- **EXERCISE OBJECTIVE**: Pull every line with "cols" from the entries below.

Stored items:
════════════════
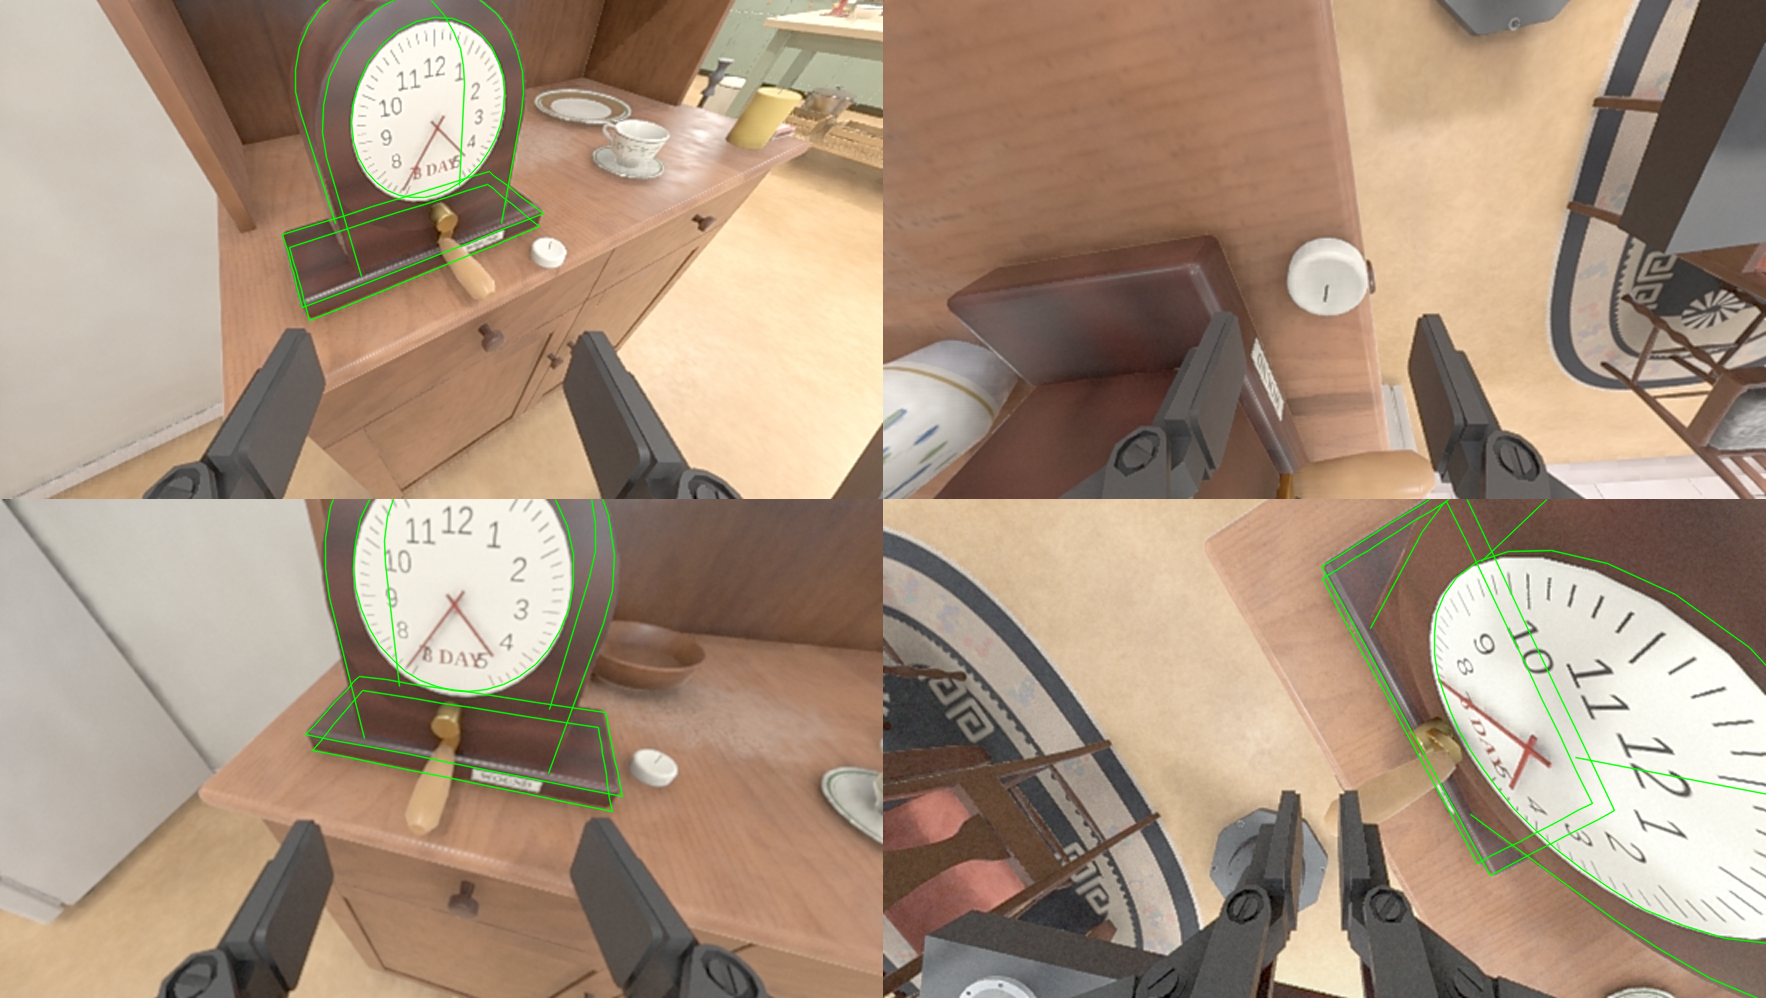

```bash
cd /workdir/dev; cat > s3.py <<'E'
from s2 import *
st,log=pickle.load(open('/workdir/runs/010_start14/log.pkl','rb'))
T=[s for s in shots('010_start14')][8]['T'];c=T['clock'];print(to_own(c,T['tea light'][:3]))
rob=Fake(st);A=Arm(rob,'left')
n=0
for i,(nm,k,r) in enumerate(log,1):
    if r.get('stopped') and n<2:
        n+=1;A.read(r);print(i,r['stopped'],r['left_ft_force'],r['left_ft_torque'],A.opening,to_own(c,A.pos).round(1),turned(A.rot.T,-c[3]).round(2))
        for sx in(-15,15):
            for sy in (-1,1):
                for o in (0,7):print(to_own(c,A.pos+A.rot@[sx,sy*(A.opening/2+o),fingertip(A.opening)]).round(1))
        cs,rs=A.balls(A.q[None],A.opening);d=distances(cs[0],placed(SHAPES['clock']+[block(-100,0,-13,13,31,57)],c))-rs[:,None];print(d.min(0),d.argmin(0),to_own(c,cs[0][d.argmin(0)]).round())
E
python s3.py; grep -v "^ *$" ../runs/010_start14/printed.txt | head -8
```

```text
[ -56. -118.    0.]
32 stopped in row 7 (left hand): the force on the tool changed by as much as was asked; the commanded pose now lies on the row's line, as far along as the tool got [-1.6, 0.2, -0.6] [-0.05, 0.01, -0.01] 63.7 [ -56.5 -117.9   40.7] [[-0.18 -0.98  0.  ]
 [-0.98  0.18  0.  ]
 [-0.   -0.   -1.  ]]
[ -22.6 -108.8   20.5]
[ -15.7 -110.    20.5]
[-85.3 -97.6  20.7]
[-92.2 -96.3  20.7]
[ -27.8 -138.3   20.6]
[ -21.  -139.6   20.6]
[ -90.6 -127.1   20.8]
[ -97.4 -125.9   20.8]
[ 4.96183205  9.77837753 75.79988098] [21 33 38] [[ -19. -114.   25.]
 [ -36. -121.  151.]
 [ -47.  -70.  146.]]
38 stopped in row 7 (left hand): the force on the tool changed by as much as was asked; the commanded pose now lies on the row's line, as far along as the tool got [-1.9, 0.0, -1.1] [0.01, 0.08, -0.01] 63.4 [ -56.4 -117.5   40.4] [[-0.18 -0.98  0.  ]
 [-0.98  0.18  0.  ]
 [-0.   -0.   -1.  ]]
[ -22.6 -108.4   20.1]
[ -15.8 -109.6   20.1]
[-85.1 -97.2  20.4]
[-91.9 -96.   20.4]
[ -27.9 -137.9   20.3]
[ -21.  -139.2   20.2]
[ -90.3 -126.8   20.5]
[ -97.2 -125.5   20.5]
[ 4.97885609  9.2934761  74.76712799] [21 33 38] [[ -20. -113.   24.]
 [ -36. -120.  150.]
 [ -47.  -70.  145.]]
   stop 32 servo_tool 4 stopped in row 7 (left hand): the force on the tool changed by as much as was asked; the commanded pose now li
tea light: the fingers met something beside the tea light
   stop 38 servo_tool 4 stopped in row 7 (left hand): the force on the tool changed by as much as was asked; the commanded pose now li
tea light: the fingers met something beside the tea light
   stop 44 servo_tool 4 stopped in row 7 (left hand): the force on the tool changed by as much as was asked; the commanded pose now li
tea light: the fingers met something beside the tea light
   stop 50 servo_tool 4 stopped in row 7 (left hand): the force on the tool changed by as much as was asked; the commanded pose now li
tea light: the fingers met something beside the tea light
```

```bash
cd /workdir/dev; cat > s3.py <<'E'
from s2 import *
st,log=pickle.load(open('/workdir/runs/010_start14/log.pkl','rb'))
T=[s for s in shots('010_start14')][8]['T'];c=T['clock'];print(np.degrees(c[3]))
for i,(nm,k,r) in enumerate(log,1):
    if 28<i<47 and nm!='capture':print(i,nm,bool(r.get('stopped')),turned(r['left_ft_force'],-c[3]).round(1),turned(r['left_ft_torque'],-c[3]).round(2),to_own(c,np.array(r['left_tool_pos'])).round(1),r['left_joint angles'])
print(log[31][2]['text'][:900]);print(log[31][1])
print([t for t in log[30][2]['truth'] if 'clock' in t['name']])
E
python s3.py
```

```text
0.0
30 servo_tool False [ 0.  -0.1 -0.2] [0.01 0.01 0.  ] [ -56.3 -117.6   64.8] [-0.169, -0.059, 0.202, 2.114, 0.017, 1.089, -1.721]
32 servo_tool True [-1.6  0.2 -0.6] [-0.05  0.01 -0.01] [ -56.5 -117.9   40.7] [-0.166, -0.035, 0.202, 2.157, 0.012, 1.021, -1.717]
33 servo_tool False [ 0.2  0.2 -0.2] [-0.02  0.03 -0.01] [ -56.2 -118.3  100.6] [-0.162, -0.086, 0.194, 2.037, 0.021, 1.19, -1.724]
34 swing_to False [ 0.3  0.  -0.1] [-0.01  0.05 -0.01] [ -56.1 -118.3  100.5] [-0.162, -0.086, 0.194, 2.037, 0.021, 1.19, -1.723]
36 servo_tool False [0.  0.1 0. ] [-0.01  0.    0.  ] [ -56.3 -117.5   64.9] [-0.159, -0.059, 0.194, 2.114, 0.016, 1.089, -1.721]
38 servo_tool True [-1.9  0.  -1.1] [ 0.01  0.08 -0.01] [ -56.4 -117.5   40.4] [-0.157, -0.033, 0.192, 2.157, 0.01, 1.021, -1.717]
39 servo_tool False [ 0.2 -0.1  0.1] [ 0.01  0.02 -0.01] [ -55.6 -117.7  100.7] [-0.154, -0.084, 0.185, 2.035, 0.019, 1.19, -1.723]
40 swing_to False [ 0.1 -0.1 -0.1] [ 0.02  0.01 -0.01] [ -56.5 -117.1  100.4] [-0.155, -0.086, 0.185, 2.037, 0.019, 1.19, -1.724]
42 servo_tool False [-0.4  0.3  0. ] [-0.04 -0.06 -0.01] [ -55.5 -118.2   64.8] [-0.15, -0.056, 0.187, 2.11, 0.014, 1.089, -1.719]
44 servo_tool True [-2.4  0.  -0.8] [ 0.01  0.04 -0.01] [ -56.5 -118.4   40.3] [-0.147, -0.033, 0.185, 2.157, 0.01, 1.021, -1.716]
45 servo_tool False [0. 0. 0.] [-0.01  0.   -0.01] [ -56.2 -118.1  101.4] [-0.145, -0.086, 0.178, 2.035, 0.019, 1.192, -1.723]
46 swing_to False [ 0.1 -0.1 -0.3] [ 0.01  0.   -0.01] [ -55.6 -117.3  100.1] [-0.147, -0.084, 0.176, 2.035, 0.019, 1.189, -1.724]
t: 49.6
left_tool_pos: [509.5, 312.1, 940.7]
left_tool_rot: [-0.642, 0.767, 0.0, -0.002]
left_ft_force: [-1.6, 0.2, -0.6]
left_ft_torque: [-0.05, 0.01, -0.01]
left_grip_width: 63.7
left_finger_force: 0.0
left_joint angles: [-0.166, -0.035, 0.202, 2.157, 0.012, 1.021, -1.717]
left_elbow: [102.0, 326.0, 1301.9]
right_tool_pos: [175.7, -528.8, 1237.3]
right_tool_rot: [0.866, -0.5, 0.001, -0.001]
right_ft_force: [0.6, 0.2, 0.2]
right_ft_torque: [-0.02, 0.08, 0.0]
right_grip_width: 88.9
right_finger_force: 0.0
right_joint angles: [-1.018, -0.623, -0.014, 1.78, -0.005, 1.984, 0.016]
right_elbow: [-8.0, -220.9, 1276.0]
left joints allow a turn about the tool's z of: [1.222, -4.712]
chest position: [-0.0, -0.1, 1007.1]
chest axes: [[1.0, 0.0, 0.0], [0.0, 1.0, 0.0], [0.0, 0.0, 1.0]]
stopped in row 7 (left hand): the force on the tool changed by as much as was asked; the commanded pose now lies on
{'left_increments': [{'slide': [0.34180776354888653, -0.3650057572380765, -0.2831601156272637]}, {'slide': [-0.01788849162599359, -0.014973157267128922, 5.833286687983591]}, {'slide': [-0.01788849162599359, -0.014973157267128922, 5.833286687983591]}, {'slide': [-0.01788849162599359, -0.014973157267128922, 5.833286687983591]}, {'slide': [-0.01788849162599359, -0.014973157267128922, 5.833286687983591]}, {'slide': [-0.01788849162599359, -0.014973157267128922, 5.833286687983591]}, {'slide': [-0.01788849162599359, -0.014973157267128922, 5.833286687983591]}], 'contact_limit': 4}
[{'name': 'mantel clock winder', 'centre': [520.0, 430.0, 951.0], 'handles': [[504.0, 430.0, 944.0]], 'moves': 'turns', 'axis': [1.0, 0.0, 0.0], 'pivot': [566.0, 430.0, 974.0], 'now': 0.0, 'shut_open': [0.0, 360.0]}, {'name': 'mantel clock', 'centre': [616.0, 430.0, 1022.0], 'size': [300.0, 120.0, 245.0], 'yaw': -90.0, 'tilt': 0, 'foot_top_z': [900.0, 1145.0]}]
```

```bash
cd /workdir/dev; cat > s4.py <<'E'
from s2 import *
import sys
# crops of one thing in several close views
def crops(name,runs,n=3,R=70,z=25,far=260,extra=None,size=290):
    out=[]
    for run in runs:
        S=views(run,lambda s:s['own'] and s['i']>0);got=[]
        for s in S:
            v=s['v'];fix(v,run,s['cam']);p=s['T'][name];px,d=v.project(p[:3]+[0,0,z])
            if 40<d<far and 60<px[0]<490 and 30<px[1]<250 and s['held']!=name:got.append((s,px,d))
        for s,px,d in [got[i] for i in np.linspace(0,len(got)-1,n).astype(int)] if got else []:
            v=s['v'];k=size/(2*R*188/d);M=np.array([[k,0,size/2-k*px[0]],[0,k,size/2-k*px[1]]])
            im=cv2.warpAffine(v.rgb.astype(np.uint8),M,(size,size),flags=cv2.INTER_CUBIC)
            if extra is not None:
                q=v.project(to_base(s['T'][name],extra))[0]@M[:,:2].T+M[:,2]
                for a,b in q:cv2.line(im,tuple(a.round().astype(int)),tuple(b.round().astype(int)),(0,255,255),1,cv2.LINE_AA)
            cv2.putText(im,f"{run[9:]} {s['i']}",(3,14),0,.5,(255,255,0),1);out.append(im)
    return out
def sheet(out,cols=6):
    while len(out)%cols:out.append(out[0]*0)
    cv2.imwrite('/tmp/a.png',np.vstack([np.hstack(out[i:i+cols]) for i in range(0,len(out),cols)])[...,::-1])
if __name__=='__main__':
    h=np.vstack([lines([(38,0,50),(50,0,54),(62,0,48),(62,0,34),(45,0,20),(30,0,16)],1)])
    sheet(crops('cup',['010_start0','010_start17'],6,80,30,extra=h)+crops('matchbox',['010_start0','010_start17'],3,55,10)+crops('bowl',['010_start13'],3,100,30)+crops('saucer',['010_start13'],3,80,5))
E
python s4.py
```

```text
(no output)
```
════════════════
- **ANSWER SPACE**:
def sheet(out,cols=6):
    while len(out)%cols:out.append(out[0]*0)
    cv2.imwrite('/tmp/a.png',np.vstack([np.hstack(out[i:i+cols]) for i in range(0,len(out),cols)])[...,::-1])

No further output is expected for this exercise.